In February 2018 Gulsen left SuperTrash. Four weeks later the company filed for bankruptcy leaving behind of debt.

==Awards==
- 2008: Jackie Magazine – Fashion Entrepreneur of the Year
- 2010: Amsterdam Business Award
- 2010: Marie Claire Prix de la Mode – Best Fashion Entrepreneur of 2010

==Collaborations==
- 2009: Gulsen becomes the face of the new Philips Senseo coffee maker
- 2010: SuperTrash creates a Special Edition Dutch Dress for Bavaria
- 2010: Gulsen becomes the face of Samsung
- 2012: SuperTrash creates a European Championship dress for Albert Heijn
- 2013: SuperTrash creates a dress to celebrate the 25th anniversary of Disneyland Paris
- 2013: Gulsen becomes ambassador for the first Global Kids Fashion Week in London
- 2013: Gulsen becomes ambassador for international non-profit foundation Challenge Day

==Television appearances==
- 2009: Holland's Next Top Model: guest jury member
- 2010: Project Catwalk (The Netherlands): guest jury member
- 2010: De Wereld Draait Door: regular guest
- 2011: Project Catwalk (The Netherlands): main jury member
- 2012: The Face (The Netherlands): main mentor
- 2013: The Daily Buzz: Gulsen has her own fashion segment on the US show
- 2018: Wie is de Mol?: contestant

==SuperTrash==
The SuperTrash brand specializes in dresses, tops and pants.

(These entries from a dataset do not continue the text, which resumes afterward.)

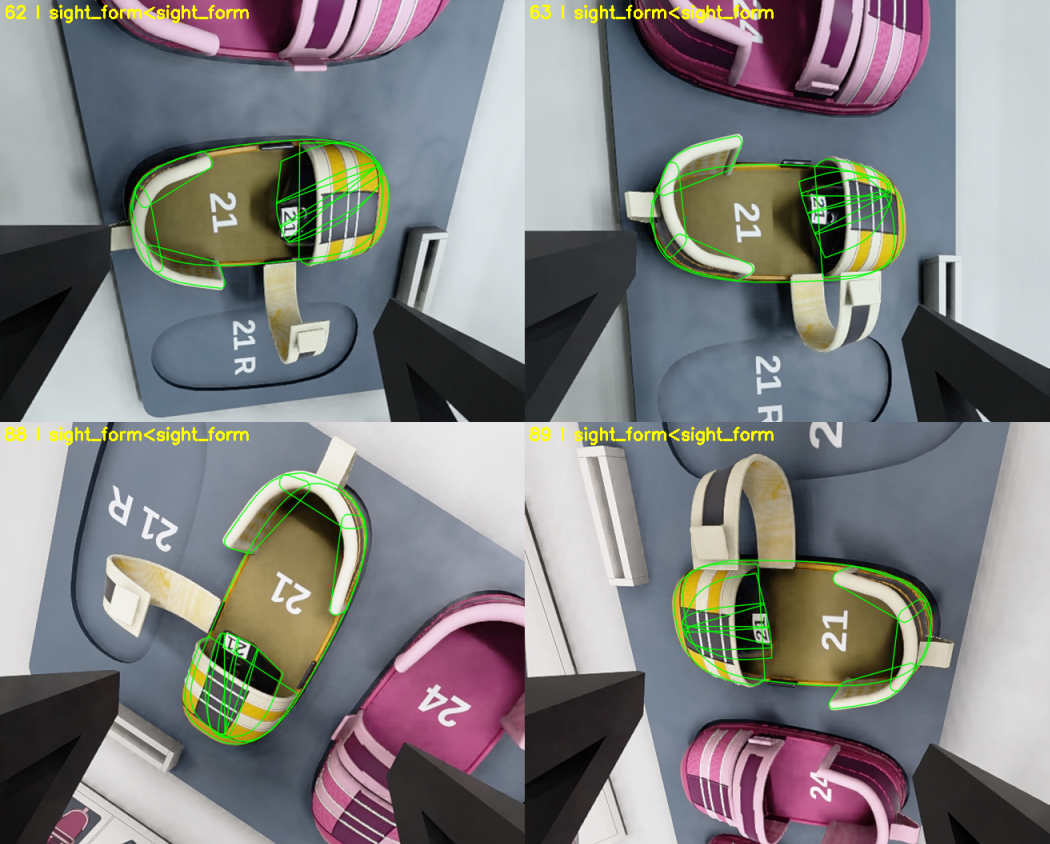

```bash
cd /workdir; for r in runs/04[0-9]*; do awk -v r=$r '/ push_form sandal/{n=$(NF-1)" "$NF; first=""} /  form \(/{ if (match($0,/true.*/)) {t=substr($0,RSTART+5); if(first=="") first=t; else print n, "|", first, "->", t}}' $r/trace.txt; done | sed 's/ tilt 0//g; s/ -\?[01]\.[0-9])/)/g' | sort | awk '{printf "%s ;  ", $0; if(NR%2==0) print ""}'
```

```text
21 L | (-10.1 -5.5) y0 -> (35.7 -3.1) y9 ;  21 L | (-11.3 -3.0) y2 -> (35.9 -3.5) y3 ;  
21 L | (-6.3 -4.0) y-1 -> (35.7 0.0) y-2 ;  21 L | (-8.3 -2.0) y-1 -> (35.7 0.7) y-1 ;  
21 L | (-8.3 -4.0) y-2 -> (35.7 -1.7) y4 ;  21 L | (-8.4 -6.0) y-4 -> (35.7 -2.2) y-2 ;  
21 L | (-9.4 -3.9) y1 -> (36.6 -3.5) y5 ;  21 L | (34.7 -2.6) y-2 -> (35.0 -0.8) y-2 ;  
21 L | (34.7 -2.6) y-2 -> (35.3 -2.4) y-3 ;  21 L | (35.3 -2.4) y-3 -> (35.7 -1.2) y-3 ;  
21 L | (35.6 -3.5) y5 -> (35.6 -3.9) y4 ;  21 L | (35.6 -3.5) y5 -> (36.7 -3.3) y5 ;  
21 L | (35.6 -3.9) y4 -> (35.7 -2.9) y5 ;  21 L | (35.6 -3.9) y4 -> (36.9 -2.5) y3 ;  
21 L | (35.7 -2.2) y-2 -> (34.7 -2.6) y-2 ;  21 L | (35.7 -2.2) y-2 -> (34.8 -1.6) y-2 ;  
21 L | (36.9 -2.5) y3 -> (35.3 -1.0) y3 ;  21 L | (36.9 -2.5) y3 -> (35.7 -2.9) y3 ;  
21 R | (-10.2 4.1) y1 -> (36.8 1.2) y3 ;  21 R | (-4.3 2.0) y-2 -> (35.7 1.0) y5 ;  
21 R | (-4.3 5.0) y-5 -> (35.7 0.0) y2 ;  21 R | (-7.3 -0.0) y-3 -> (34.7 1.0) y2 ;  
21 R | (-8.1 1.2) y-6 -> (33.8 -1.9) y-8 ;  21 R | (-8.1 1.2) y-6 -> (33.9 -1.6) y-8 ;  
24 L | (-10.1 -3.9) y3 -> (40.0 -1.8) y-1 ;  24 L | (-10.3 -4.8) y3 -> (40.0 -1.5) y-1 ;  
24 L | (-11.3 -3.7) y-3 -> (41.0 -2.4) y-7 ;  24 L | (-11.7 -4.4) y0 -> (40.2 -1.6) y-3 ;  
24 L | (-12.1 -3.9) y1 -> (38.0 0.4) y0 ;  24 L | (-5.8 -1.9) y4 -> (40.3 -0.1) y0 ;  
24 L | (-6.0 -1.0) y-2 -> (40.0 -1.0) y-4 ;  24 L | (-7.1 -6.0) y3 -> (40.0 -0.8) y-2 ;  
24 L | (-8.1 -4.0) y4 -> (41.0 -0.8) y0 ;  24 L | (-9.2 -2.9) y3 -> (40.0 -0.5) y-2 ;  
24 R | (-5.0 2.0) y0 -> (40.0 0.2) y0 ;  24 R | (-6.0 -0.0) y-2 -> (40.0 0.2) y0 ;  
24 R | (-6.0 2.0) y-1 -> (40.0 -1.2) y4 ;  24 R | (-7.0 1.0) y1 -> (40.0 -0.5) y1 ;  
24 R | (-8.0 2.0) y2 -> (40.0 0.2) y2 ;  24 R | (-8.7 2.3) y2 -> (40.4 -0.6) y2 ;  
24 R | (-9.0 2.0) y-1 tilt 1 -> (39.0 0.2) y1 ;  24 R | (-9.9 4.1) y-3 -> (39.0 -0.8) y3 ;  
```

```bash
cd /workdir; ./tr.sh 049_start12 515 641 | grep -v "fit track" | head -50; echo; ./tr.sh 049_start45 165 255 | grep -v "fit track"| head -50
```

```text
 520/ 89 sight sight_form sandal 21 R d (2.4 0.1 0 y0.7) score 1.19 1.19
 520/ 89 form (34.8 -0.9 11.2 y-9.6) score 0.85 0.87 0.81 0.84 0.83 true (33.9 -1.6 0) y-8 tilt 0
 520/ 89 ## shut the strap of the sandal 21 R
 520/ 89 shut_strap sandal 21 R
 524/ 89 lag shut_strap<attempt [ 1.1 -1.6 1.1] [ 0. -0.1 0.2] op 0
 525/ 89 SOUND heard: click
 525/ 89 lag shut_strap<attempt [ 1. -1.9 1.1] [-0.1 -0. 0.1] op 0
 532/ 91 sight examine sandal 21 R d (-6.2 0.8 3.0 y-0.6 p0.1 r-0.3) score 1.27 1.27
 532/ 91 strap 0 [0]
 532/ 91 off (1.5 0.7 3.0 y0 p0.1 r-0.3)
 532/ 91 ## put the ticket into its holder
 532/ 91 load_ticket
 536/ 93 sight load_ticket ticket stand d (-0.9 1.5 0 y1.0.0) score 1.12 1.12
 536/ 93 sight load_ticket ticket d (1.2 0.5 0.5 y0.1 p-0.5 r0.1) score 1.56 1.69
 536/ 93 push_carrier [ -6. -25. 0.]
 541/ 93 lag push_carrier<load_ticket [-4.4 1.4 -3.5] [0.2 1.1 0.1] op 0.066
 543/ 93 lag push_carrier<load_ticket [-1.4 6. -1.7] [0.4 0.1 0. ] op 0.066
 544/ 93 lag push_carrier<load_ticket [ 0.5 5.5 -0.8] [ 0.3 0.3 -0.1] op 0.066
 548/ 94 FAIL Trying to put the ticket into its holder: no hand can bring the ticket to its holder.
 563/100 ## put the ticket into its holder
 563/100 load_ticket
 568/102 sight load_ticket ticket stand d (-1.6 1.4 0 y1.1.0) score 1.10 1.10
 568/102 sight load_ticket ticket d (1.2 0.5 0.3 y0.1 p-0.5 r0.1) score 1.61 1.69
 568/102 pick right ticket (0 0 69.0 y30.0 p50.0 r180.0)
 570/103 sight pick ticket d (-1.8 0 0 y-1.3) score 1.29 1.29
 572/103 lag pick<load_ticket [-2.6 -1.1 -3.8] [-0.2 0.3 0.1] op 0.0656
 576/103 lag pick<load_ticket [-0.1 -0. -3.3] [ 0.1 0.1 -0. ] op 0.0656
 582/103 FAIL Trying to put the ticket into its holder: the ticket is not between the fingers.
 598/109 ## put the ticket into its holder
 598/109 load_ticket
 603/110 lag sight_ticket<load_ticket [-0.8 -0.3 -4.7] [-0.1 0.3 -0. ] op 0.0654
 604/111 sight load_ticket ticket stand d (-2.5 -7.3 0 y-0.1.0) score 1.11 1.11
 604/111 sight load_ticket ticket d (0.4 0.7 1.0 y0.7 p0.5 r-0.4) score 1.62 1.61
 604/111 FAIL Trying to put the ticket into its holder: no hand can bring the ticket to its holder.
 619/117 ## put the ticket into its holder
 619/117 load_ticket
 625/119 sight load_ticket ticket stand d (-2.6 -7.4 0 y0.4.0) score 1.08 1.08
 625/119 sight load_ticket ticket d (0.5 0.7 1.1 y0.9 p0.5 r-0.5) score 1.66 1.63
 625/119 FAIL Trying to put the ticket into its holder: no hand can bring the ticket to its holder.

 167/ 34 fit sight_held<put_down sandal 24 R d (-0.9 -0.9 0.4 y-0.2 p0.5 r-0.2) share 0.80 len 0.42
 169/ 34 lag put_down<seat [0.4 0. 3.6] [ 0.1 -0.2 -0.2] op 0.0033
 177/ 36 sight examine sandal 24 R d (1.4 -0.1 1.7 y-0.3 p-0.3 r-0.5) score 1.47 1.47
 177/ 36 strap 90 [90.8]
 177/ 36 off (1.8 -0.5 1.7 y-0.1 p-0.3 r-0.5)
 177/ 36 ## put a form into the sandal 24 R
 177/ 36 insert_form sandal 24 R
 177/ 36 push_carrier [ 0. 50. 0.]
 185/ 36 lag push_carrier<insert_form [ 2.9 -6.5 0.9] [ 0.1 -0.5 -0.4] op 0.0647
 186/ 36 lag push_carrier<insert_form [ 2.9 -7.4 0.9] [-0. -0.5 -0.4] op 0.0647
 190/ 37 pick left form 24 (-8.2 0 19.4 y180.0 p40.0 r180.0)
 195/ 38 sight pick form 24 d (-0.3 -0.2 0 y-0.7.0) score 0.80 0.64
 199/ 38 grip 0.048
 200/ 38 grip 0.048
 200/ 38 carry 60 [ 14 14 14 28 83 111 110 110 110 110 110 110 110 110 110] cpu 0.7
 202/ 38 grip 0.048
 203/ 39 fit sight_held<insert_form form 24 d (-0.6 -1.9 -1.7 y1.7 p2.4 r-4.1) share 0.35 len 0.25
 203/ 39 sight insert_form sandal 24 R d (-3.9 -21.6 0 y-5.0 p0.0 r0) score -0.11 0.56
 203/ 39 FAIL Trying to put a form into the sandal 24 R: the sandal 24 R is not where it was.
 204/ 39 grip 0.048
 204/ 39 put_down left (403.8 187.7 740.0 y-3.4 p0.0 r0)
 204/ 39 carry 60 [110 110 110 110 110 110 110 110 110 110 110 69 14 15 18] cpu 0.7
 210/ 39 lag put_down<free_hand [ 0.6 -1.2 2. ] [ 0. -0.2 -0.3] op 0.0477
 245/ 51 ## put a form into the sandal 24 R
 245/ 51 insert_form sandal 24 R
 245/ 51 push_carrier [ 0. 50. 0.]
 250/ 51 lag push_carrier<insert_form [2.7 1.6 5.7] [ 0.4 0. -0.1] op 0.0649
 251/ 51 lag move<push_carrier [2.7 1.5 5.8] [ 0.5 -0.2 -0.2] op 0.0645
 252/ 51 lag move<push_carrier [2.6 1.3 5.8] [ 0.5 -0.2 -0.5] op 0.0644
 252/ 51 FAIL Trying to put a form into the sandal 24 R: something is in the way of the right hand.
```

A shoe line was added to the collection in 2009, featuring primarily high-heeled shoes supplemented by glamorous flats. Later that year a denim collection named STenim was launched. In 2010, five brand stores were opened in The Netherlands (in Utrecht, The Hague, Laren, Maastricht and Eindhoven), one in Ibiza and several shop-in-shops. Additionally, brand stores in Amsterdam and Rotterdam opened in 2011. In 2012 the label expanded internationally, opening up a store and Headquarters on London's Carnaby Street and New York's Prince Street (permanently closed). In total there are now 15 brand stores internationally, including Antwerp, Gent and Wijnegem in Belgium. The brand also introduced its new label ST. Girls in 2012 to fashionably dress 6- to 16-year-olds. SuperTrash has also launched its own fragrance, Phenomenal and a range of nail polishes. In 2013 SuperTrash has evolved into a lifestyle brand instead of primarily a fashion label.

==Personal==
Olcay Gulsen lives in Amsterdam and London. She was engaged to footballer Edgar Davids in 2006 but they split in 2012. In 2019 she started a relationship with radio deejay Ruud de Wild. The couple separated in 2023.